Experimental studies suggest that microbiota, microbial products (like SCFA) and the intestinal immune system might be involved in the pathogenesis of MS. Hitherto, only sparse clinical data exist. In this study, we investigated fecal markers related to intestinal inflammation in RRMS patients and age-matched controls.
Contrary to what we initially hypothesized, fecal calprotectin concentrations, a robust and sensitive marker even for subclinical intestinal inflammation, was in the normal range in the majority of investigated RRMS patients and there was no difference regarding fecal calprotectin concentrations between RRMS and control subjects. While there is one study reporting elevated calprotectin concentrations in the cerebrospinal fluid of MS patients (20), fecal calprotectin concentrations have not been reported for MS previously. Normal fecal calprotectin concentrations could be caused by the fact that most investigated RRMS patients were under immunotherapy, which beside their effect on the CNS alter enteric inflammatory processes, as well. Consequently, the observation of normal fecal calprotectin concentrations in our RRMS cohort might be explained by this effect, in particular 14 of the RRMS patients were treated with natalizumab, a drug also administered in Crohn’s disease(21).

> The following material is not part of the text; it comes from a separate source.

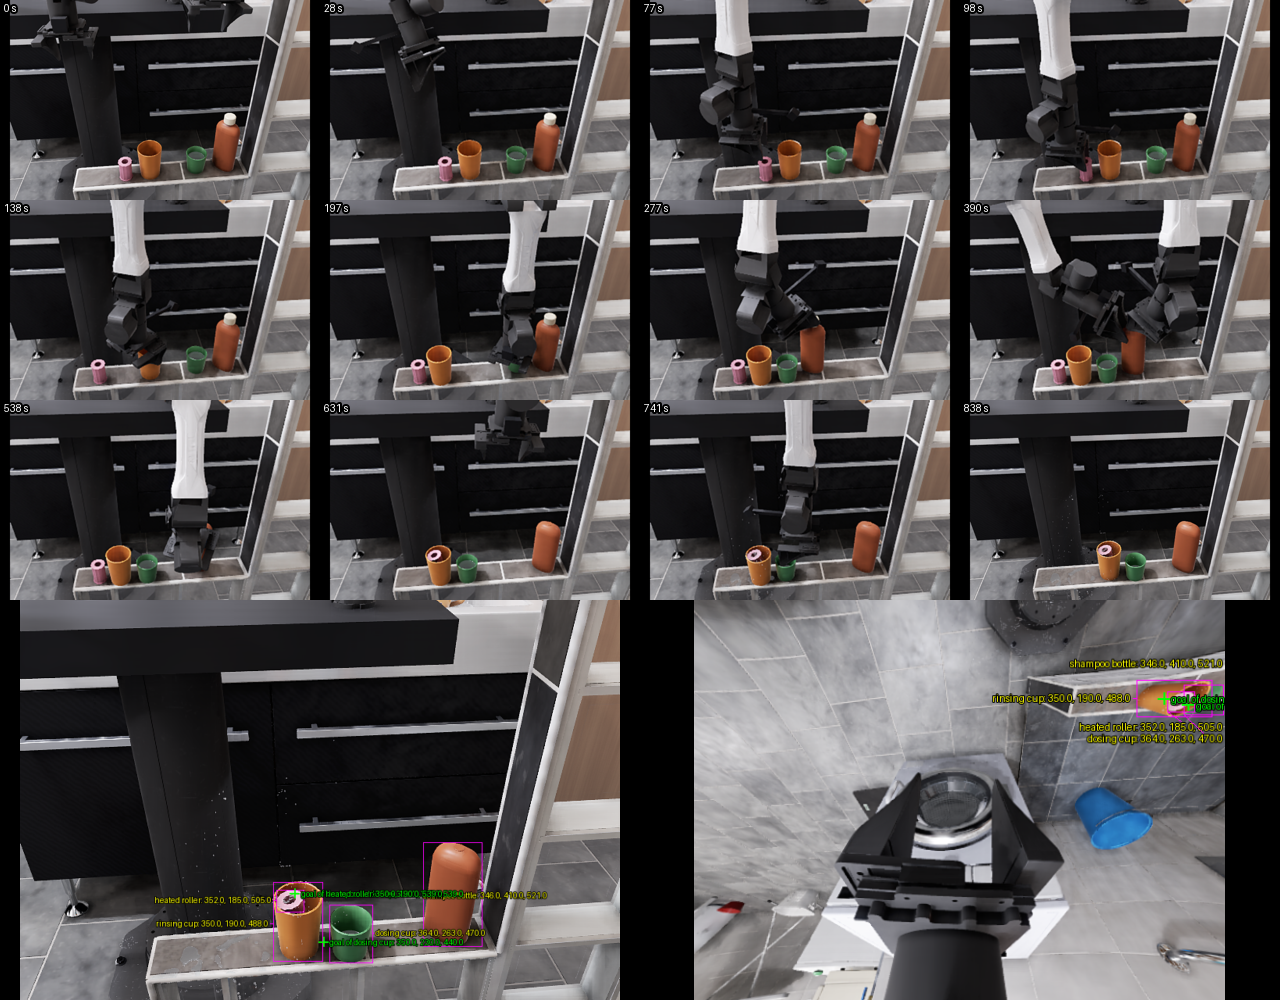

Assuming that immunotherapies in MS exert anti-inflammatory effects also in the gastrointestinal tract, the intestinal microbiota (as indicated by Storm-Larsen et al. for dimethylfumarate (27)) and subsequently intestinal SCFA production might be affected as well. Hence, the lack of a significant difference between RRMS patients and controls with regard to fecal SCFA concentrations in this study might also be explained by a drug effect.
Despite the lack of a statistical significance, we observed descriptively lower fecal SCFA concentrations in RRMS patients compared to controls, especially for butyrate. This descriptive finding is in line with the few studies investigating SCFA in MS: Park et al. showed, that SCFA blood concentrations were reduced in MS patients (14). A Chinese study reported reduced fecal SCFA concentrations in MS patients (13). An altered intestinal microbiota has been reported in MS patients as well (22–24). Moreover, the highly significant correlation of fecal SCFA concentrations with age in controls, but not in patients, endorses the assumption that either MS or MS therapeutics affect gut microbiota metabolism.
Recently, the potential clinical relevance of SCFA in MS has been investigated in a clinical trial (6): Duscha et al. reported an enhancement of Treg differentiation, reduced autoinflammation and improvements in the clinical course of MS after oral administration of propionate (6). It is important to note that orally administered SCFA are absorbed to a great extent in the small intestine. SCFA produced by the gut microbiota in the colon mainly exert local effects and are unlikely to affect systemic SCFA concentrations as effective as an oral supplementation.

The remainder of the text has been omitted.